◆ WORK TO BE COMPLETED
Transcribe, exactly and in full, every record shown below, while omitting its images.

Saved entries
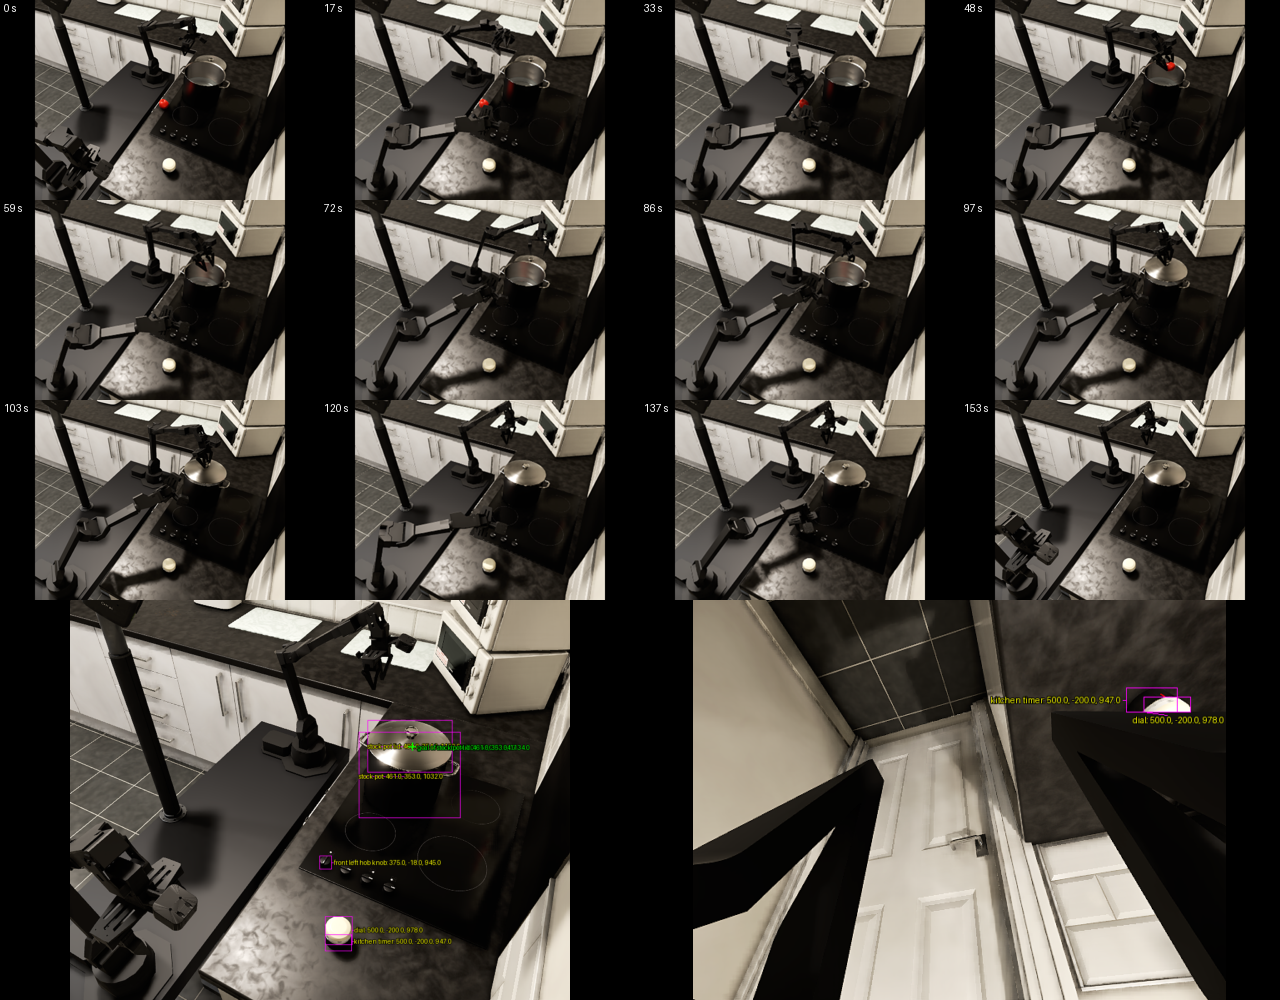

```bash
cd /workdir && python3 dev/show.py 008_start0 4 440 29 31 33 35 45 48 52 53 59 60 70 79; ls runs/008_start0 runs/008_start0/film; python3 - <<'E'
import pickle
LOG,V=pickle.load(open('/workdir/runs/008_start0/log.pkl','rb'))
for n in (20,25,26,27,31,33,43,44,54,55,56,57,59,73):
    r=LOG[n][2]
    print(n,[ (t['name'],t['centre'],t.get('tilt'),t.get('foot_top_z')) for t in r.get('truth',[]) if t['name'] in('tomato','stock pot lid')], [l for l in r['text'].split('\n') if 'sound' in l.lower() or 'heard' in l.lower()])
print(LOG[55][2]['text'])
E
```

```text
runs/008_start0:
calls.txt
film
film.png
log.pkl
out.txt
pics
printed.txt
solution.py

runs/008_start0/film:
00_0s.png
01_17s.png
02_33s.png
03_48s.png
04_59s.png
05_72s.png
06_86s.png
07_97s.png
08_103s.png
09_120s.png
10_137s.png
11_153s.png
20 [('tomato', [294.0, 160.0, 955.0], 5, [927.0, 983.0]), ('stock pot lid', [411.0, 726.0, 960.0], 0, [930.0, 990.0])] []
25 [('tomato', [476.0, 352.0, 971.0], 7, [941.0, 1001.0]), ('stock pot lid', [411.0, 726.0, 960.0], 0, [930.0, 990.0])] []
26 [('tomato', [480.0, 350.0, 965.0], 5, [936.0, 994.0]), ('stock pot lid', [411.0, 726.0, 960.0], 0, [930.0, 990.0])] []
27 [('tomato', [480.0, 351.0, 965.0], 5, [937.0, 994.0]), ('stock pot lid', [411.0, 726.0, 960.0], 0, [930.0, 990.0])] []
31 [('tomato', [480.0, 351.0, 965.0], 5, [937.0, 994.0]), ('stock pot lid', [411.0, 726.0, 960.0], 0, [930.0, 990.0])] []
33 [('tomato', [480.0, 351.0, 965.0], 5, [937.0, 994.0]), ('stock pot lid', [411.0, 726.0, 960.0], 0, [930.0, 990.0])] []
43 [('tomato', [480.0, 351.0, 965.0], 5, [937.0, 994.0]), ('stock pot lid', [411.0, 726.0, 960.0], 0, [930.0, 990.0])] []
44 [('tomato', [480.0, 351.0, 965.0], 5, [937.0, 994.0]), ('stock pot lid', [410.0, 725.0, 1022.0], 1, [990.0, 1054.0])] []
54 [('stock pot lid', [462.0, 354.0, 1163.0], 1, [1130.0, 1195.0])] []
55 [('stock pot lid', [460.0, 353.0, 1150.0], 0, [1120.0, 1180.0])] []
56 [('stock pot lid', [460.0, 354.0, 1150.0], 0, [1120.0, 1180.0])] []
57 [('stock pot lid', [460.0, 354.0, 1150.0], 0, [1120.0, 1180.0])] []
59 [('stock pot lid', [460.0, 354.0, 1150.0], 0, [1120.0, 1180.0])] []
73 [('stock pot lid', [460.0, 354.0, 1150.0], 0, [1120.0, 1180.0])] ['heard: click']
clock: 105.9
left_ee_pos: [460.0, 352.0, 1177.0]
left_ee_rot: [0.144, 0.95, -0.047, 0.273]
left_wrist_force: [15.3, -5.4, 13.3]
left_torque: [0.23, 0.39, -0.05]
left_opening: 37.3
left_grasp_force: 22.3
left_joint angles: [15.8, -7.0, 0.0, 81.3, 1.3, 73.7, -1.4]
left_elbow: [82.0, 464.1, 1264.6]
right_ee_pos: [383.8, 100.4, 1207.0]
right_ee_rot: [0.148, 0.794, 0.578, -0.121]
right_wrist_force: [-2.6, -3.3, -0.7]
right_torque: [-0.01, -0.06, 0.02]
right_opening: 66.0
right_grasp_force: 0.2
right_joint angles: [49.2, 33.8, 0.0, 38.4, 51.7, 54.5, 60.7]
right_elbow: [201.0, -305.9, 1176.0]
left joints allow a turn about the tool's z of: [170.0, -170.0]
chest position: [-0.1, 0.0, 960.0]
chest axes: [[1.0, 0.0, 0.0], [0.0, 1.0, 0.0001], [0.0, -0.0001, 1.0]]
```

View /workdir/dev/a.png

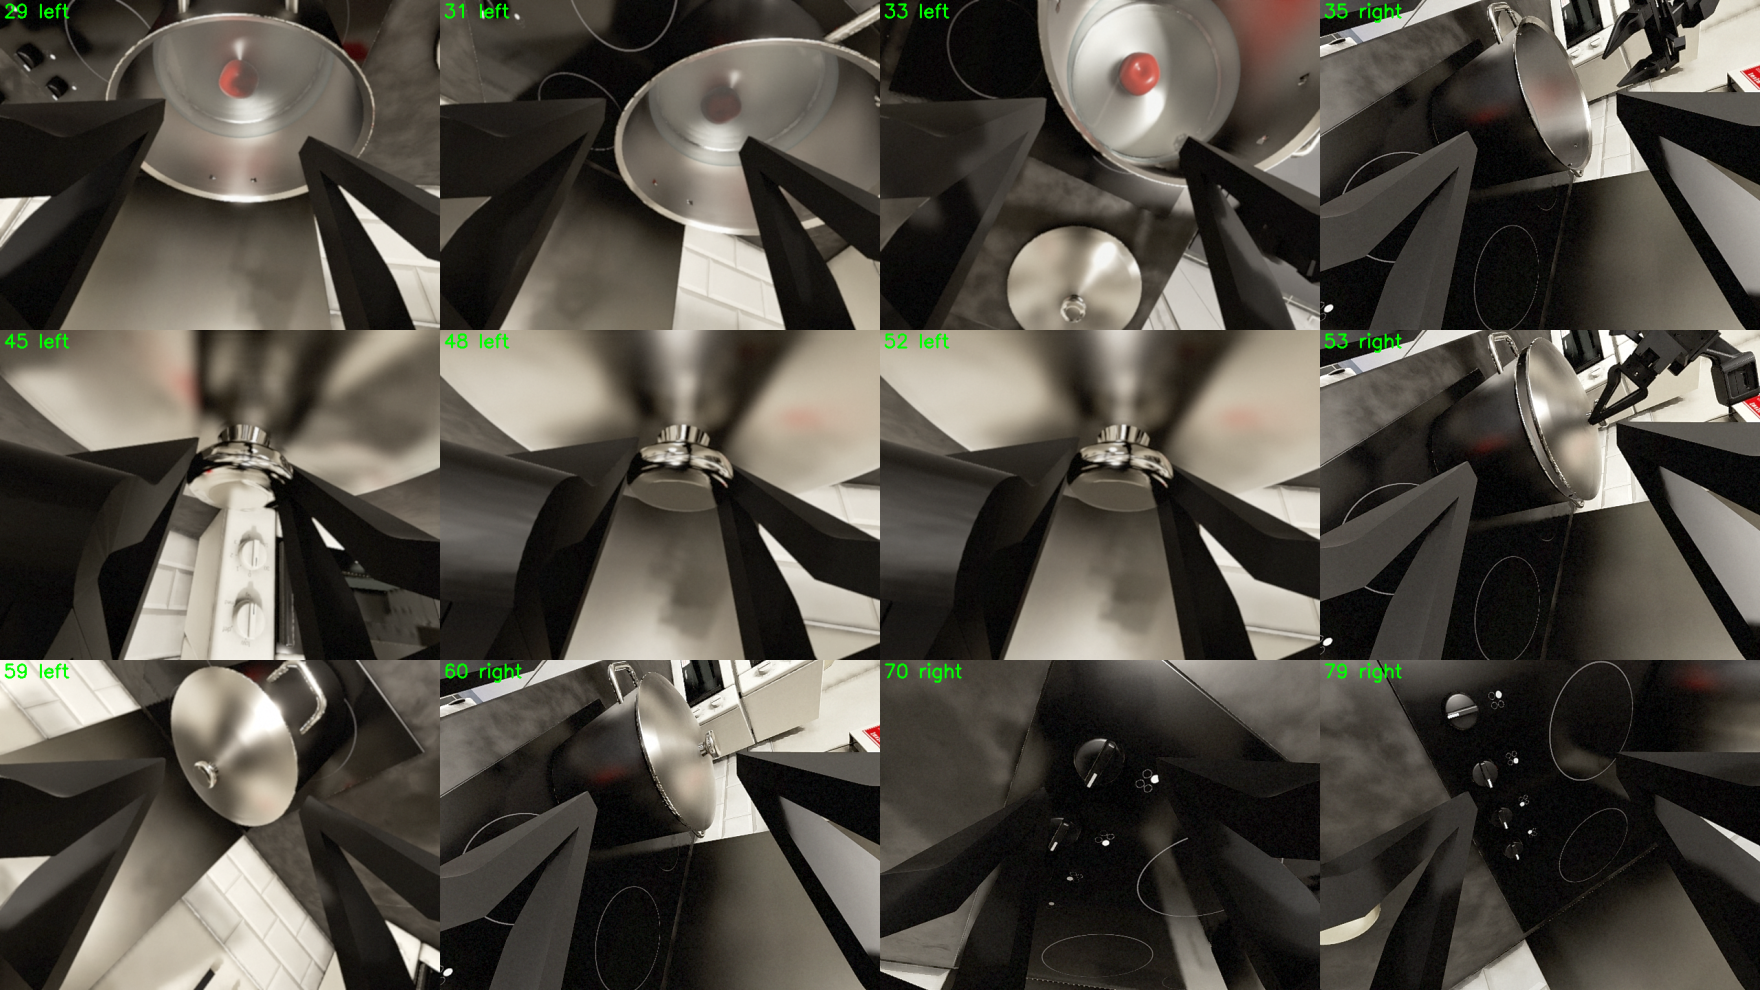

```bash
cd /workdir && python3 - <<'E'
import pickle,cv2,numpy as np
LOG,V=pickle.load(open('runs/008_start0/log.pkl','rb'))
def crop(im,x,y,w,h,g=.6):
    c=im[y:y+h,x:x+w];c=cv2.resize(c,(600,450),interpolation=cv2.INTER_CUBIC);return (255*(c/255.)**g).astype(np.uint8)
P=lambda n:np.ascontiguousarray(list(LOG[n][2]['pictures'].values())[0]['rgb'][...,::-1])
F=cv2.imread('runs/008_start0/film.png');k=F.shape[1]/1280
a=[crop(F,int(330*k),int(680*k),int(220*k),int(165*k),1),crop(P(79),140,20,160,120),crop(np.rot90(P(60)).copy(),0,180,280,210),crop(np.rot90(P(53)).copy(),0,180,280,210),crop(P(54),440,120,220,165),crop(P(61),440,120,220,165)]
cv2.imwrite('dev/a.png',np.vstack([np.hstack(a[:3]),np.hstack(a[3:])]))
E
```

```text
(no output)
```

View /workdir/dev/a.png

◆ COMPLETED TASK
```bash
cd /workdir && python3 dev/show.py 008_start0 4 440 29 31 33 35 45 48 52 53 59 60 70 79; ls runs/008_start0 runs/008_start0/film; python3 - <<'E'
import pickle
LOG,V=pickle.load(open('/workdir/runs/008_start0/log.pkl','rb'))
for n in (20,25,26,27,31,33,43,44,54,55,56,57,59,73):
    r=LOG[n][2]
    print(n,[ (t['name'],t['centre'],t.get('tilt'),t.get('foot_top_z')) for t in r.get('truth',[]) if t['name'] in('tomato','stock pot lid')], [l for l in r['text'].split('\n') if 'sound' in l.lower() or 'heard' in l.lower()])
print(LOG[55][2]['text'])
E
```

```text
runs/008_start0:
calls.txt
film
film.png
log.pkl
out.txt
pics
printed.txt
solution.py

runs/008_start0/film:
00_0s.png
01_17s.png
02_33s.png
03_48s.png
04_59s.png
05_72s.png
06_86s.png
07_97s.png
08_103s.png
09_120s.png
10_137s.png
11_153s.png
20 [('tomato', [294.0, 160.0, 955.0], 5, [927.0, 983.0]), ('stock pot lid', [411.0, 726.0, 960.0], 0, [930.0, 990.0])] []
25 [('tomato', [476.0, 352.0, 971.0], 7, [941.0, 1001.0]), ('stock pot lid', [411.0, 726.0, 960.0], 0, [930.0, 990.0])] []
26 [('tomato', [480.0, 350.0, 965.0], 5, [936.0, 994.0]), ('stock pot lid', [411.0, 726.0, 960.0], 0, [930.0, 990.0])] []
27 [('tomato', [480.0, 351.0, 965.0], 5, [937.0, 994.0]), ('stock pot lid', [411.0, 726.0, 960.0], 0, [930.0, 990.0])] []
31 [('tomato', [480.0, 351.0, 965.0], 5, [937.0, 994.0]), ('stock pot lid', [411.0, 726.0, 960.0], 0, [930.0, 990.0])] []
33 [('tomato', [480.0, 351.0, 965.0], 5, [937.0, 994.0]), ('stock pot lid', [411.0, 726.0, 960.0], 0, [930.0, 990.0])] []
43 [('tomato', [480.0, 351.0, 965.0], 5, [937.0, 994.0]), ('stock pot lid', [411.0, 726.0, 960.0], 0, [930.0, 990.0])] []
44 [('tomato', [480.0, 351.0, 965.0], 5, [937.0, 994.0]), ('stock pot lid', [410.0, 725.0, 1022.0], 1, [990.0, 1054.0])] []
54 [('stock pot lid', [462.0, 354.0, 1163.0], 1, [1130.0, 1195.0])] []
55 [('stock pot lid', [460.0, 353.0, 1150.0], 0, [1120.0, 1180.0])] []
56 [('stock pot lid', [460.0, 354.0, 1150.0], 0, [1120.0, 1180.0])] []
57 [('stock pot lid', [460.0, 354.0, 1150.0], 0, [1120.0, 1180.0])] []
59 [('stock pot lid', [460.0, 354.0, 1150.0], 0, [1120.0, 1180.0])] []
73 [('stock pot lid', [460.0, 354.0, 1150.0], 0, [1120.0, 1180.0])] ['heard: click']
clock: 105.9
left_ee_pos: [460.0, 352.0, 1177.0]
left_ee_rot: [0.144, 0.95, -0.047, 0.273]
left_wrist_force: [15.3, -5.4, 13.3]
left_torque: [0.23, 0.39, -0.05]
left_opening: 37.3
left_grasp_force: 22.3
left_joint angles: [15.8, -7.0, 0.0, 81.3, 1.3, 73.7, -1.4]
left_elbow: [82.0, 464.1, 1264.6]
right_ee_pos: [383.8, 100.4, 1207.0]
right_ee_rot: [0.148, 0.794, 0.578, -0.121]
right_wrist_force: [-2.6, -3.3, -0.7]
right_torque: [-0.01, -0.06, 0.02]
right_opening: 66.0
right_grasp_force: 0.2
right_joint angles: [49.2, 33.8, 0.0, 38.4, 51.7, 54.5, 60.7]
right_elbow: [201.0, -305.9, 1176.0]
left joints allow a turn about the tool's z of: [170.0, -170.0]
chest position: [-0.1, 0.0, 960.0]
chest axes: [[1.0, 0.0, 0.0], [0.0, 1.0, 0.0001], [0.0, -0.0001, 1.0]]
```

View /workdir/dev/a.png


```bash
cd /workdir && python3 - <<'E'
import pickle,cv2,numpy as np
LOG,V=pickle.load(open('runs/008_start0/log.pkl','rb'))
def crop(im,x,y,w,h,g=.6):
    c=im[y:y+h,x:x+w];c=cv2.resize(c,(600,450),interpolation=cv2.INTER_CUBIC);return (255*(c/255.)**g).astype(np.uint8)
P=lambda n:np.ascontiguousarray(list(LOG[n][2]['pictures'].values())[0]['rgb'][...,::-1])
F=cv2.imread('runs/008_start0/film.png');k=F.shape[1]/1280
a=[crop(F,int(330*k),int(680*k),int(220*k),int(165*k),1),crop(P(79),140,20,160,120),crop(np.rot90(P(60)).copy(),0,180,280,210),crop(np.rot90(P(53)).copy(),0,180,280,210),crop(P(54),440,120,220,165),crop(P(61),440,120,220,165)]
cv2.imwrite('dev/a.png',np.vstack([np.hstack(a[:3]),np.hstack(a[3:])]))
E
```

```text
(no output)
```

View /workdir/dev/a.png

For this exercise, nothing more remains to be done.